ECLI:NL:CRVB:2019:394
Centrale Raad van Beroep
- Hoger beroep
- Rechtspraak.nl
Hoger beroep inzake recht op WIA-uitkering en functionele mogelijkheden
In deze zaak heeft appellant hoger beroep ingesteld tegen de uitspraak van de rechtbank Oost-Brabant, die op 21 december 2016 zijn beroep tegen het besluit van het Uwv om geen WIA-uitkering toe te kennen ongegrond verklaarde. Appellant had zich op 2 april 2013 ziek gemeld en verzocht om een WIA-uitkering na het beëindigen van zijn dienstverband. Het Uwv had vastgesteld dat appellant per 31 maart 2015 geen recht had op een WIA-uitkering, gebaseerd op een verlies aan verdiencapaciteit van 32,41%. De rechtbank oordeelde dat het Uwv niet voldoende had gemotiveerd waarom appellant niet beperkt was op het aspect 'aanpassing aan fysieke omgevingseisen'. De rechtbank vernietigde het besluit van het Uwv en droeg hen op een nieuw besluit te nemen.
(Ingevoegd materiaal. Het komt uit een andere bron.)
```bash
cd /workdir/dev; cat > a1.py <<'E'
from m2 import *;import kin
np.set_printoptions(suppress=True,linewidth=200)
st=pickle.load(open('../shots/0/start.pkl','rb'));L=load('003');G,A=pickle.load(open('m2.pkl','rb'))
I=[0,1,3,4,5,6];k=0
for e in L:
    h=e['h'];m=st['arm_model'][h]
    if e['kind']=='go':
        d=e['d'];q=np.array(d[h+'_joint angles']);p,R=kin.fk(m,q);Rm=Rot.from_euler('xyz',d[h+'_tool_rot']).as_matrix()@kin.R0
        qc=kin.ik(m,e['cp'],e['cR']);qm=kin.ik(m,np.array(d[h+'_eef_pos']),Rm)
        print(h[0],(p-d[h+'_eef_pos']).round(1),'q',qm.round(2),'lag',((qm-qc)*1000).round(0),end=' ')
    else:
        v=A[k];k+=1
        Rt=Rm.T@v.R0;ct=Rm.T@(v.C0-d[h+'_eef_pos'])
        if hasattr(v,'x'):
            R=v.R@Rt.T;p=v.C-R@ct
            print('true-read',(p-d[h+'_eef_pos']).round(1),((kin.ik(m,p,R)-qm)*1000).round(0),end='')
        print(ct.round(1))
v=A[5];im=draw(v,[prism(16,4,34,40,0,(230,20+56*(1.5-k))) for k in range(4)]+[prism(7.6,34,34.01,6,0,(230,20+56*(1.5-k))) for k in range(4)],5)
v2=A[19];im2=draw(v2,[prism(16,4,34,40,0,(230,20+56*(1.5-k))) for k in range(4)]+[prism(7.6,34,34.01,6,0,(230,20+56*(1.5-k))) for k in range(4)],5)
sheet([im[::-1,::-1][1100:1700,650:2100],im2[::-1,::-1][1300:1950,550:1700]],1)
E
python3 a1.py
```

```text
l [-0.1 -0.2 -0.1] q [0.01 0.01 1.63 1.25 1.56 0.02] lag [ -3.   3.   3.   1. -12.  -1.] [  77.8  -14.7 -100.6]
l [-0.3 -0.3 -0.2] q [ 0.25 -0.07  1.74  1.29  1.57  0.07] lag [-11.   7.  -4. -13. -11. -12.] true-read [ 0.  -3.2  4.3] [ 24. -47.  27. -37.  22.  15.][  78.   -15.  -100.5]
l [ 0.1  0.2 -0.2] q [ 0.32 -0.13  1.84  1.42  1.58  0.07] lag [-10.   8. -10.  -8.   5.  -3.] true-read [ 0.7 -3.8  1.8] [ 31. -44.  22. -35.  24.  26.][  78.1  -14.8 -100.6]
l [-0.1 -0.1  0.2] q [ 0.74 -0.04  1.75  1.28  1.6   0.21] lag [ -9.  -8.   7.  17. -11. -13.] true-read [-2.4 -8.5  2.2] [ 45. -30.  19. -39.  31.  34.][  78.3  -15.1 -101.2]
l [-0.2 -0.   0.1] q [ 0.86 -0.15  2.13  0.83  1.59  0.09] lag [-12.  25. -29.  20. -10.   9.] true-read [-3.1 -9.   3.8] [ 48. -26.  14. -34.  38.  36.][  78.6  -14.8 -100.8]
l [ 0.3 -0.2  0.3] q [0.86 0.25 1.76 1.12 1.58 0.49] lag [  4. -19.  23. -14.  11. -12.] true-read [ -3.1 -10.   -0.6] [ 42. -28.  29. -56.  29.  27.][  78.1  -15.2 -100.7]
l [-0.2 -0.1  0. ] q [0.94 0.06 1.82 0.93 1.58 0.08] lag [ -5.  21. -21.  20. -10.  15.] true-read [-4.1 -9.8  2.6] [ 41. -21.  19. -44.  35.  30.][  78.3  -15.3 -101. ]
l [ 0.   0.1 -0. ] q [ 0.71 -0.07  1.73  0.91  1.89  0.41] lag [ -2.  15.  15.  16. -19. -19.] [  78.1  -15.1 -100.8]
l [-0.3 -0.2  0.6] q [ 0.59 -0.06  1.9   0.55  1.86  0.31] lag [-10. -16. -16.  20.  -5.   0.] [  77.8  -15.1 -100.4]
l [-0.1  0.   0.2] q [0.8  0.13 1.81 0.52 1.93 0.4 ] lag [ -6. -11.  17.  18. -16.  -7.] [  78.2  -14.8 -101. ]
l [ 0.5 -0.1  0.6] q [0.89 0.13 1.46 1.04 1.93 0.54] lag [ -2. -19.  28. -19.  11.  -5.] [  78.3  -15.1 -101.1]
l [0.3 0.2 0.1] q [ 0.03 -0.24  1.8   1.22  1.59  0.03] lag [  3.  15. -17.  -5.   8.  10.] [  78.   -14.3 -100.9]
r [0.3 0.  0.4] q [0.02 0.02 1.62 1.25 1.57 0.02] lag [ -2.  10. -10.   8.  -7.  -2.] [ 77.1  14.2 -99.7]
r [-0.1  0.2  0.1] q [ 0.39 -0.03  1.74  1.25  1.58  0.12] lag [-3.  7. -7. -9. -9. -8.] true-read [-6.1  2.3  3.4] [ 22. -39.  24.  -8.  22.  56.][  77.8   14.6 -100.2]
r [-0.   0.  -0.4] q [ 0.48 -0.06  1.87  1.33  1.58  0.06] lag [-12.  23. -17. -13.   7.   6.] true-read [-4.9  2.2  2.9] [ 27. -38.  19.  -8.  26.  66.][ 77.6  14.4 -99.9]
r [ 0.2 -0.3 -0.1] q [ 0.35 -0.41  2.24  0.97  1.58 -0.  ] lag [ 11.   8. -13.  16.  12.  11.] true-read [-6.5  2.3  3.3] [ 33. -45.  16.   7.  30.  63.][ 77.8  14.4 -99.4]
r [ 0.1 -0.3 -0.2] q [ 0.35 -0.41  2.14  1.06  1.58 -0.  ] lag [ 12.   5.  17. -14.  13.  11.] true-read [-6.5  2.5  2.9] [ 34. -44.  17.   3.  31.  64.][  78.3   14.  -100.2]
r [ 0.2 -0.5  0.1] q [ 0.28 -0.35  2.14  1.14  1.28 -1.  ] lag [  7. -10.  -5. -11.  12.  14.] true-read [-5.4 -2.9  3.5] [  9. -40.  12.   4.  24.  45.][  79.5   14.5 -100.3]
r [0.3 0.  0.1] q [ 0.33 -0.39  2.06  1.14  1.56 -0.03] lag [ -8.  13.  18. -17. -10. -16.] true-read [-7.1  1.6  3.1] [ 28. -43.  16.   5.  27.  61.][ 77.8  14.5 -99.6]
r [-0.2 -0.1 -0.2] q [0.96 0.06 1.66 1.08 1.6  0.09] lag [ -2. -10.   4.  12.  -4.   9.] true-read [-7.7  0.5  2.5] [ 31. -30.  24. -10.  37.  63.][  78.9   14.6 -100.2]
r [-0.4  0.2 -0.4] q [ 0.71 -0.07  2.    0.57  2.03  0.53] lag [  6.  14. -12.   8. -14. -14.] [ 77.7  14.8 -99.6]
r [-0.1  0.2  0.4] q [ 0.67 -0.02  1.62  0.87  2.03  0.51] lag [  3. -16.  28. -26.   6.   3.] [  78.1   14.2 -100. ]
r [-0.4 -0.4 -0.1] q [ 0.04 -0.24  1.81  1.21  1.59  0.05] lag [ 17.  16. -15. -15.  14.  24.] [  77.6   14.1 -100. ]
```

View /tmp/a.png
Na de uitspraak van de rechtbank heeft het Uwv een nieuwe beslissing op bezwaar genomen, waarin het bezwaar van appellant opnieuw ongegrond werd verklaard. Appellant ging in hoger beroep, waarbij hij de beperking van het geschil door de rechtbank bestreed. De Raad voor de Rechtspraak oordeelde dat de rechtbank in haar eerdere uitspraak al een groot deel van de standpunten van appellant had verworpen en dat deze overwegingen bindend waren. De Raad concludeerde dat de FML van 10 mei 2016, waarin rekening was gehouden met de beperkingen van appellant, niet ondeugdelijk was gemotiveerd. De Raad bevestigde de uitspraak van de rechtbank en oordeelde dat het hoger beroep niet slaagde.